Ela abraçou-me e repreendeu-me durante o caminho todo para casa, o psicólogo disse ao meu tio que devia tratar-se de stress, algum colapso nervoso devido a tudo o que tinha-se passado com os meus pais e que na minha idade era normal... Toda a merda possível, ele disse. O carro passava a nossa rua, agora mais calma e a casa... Todas as janelas estavam fechadas.

- Tia?

- Sim querida?

- Preciso de ir á casa de Constança!

- Constança?

- Sim.

- Quem é a Constança querida?

- A nossa vizinha.

- Qual ? Não estou a perceber.

- A da frente, que se mudou á pouco tempo, mais um rapaz.

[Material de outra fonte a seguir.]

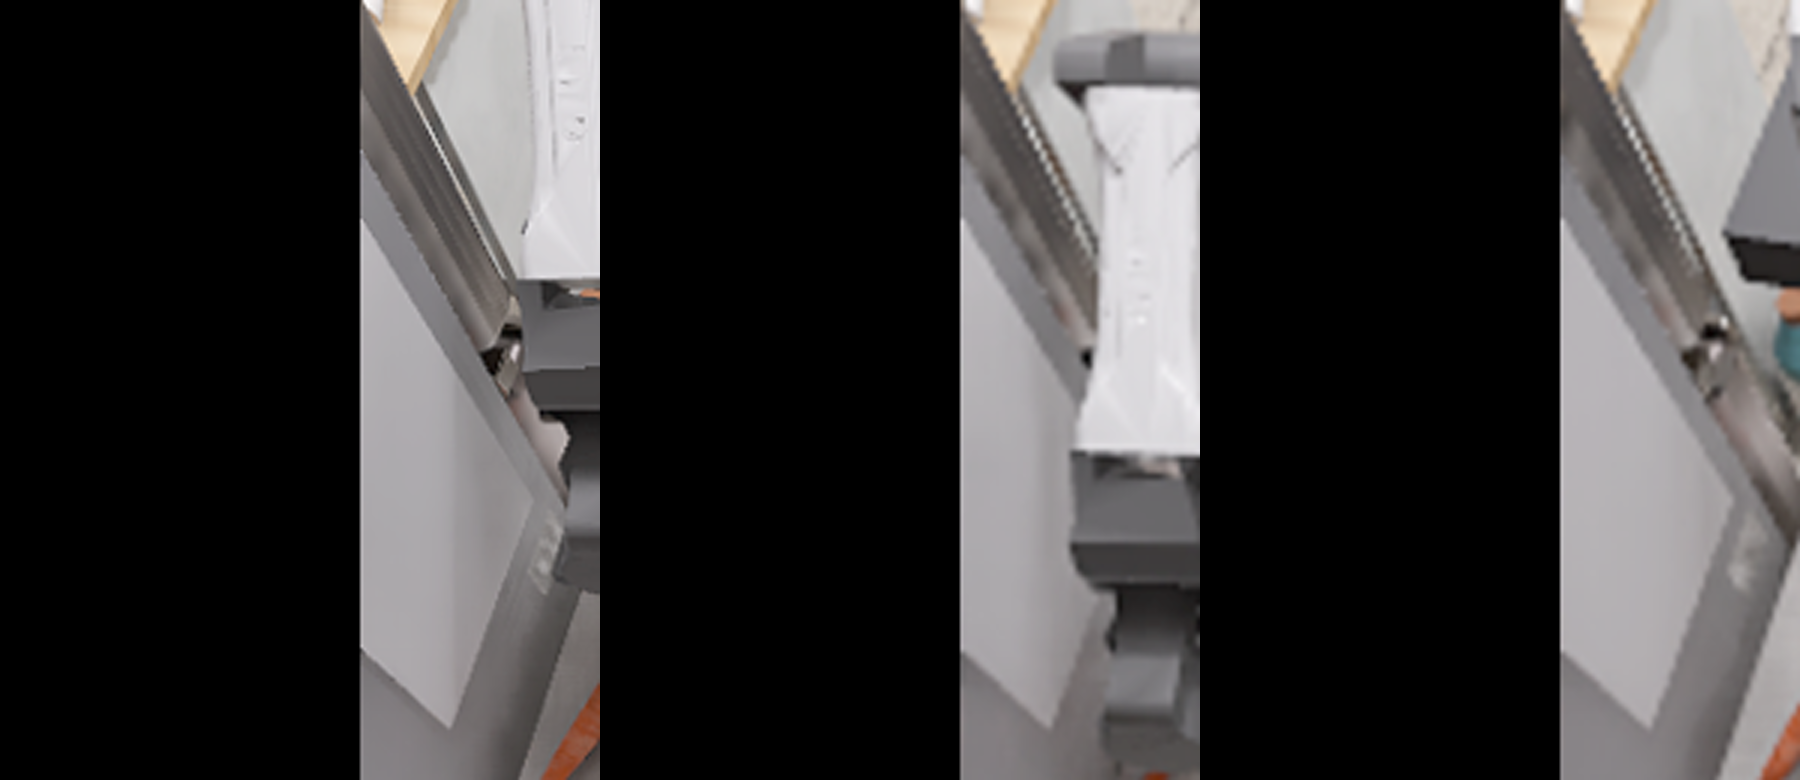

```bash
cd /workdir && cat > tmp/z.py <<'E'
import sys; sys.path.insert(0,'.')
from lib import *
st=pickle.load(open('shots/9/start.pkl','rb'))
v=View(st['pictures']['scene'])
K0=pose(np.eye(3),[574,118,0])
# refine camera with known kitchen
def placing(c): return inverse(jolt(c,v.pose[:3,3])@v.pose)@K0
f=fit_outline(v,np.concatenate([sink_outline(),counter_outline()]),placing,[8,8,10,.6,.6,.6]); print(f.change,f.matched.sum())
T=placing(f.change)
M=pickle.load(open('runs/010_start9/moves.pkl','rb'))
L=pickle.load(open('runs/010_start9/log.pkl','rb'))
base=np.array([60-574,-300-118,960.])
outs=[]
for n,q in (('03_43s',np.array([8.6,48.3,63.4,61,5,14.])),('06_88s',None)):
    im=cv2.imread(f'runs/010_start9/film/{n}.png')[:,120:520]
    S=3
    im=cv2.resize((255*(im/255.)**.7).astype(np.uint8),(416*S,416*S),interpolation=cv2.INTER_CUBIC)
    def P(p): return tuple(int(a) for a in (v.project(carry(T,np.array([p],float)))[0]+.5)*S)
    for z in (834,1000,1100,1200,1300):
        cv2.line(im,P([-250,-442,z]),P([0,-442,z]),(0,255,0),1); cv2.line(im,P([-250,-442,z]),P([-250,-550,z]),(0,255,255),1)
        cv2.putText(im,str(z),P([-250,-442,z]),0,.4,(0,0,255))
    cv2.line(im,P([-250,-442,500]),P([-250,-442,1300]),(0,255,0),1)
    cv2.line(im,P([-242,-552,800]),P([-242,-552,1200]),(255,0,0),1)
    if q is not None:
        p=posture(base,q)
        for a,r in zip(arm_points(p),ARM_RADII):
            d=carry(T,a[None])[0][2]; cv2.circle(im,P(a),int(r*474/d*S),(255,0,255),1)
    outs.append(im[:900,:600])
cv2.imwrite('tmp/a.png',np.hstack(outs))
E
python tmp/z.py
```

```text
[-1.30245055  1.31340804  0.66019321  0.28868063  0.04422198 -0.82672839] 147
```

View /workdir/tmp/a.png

- Rapaz? Da frente? Aquela casa está vazia á anos querida, acho que precisas de repousar.

O meu tio parecia preocupado assim como a tia Nina, a fedelha abraçou-me e depois descobri que tinha partido um perfume meu. O Mat, a Lu e a Bi ligaram-me para saber como estava. O Enzo chegou tardíssimo a casa e ficou pasmado com o que os tios lhe contaram, a partir de agora eu tinha consultas no psicólogo novamente. Estava metida no sótão a olhar a janela, eu estava a afundar-me, nada era mais real nem o que eu tinha como mais certo, lembro-me de tudo, mas não sei de mais nada.